Global Environmental Management Initiative (GEMI)
License Agreement
GEMI and Licensee hereby agree, effective on Licensee's opening of the Product, for good and sufficient consideration, as follows:
1. License Agreement . As used in this Agreement, "GEMI" shall mean Global Environmental Management Initiative. “Licensee” shall mean the user of this Product who opens this Product. The “Product” shall mean a software application called “Collecting The Drops™” that is implemented using Microsoft® SQL Server 2000, and helps companies in assessing and planning their sustainable development practices. GEMI grants Licensee a non-exclusive and non-transferable license to use for internal business purposes the executable code version of the Product, until such time as this License is terminated by GEMI. This license does not entitle Licensee to receive from GEMI hard-copy documentation, technical or customer support, telephone assistance, or enhancements or updates to the Product. GEMI may terminate this Agreement at any time, for any reason or no reason. Upon termination, Licensee shall destroy all copies of the Product.

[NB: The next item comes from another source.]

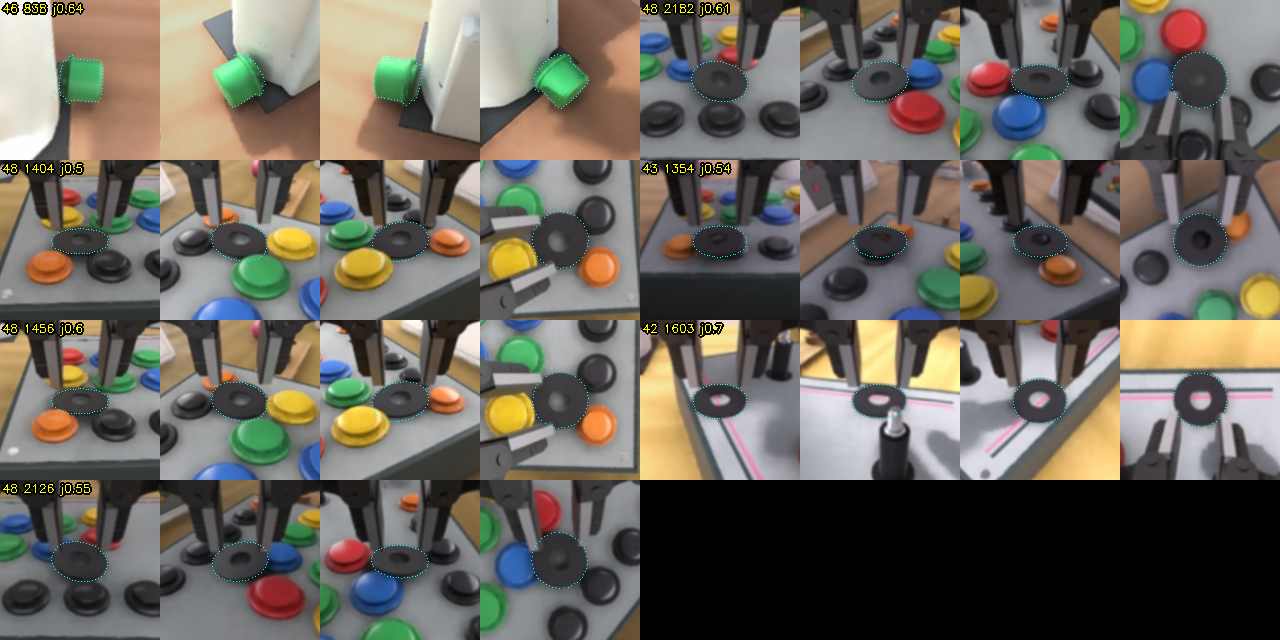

2. Restrictions . Without GEMI's prior written consent, Licensee may not: (i) modify or create any derivative works of the Product or documentation, including customization, translation or localization; (ii) decompile, disassemble, reverse engineer, or otherwise attempt to derive the source code for the Product; (iii) redistribute, encumber, sell, rent, lease, assign, sublicense, or otherwise transfer rights to the Product; or (iv) remove or alter any trademark, logo, copyright or other proprietary notices, legends, symbols or labels in the Product.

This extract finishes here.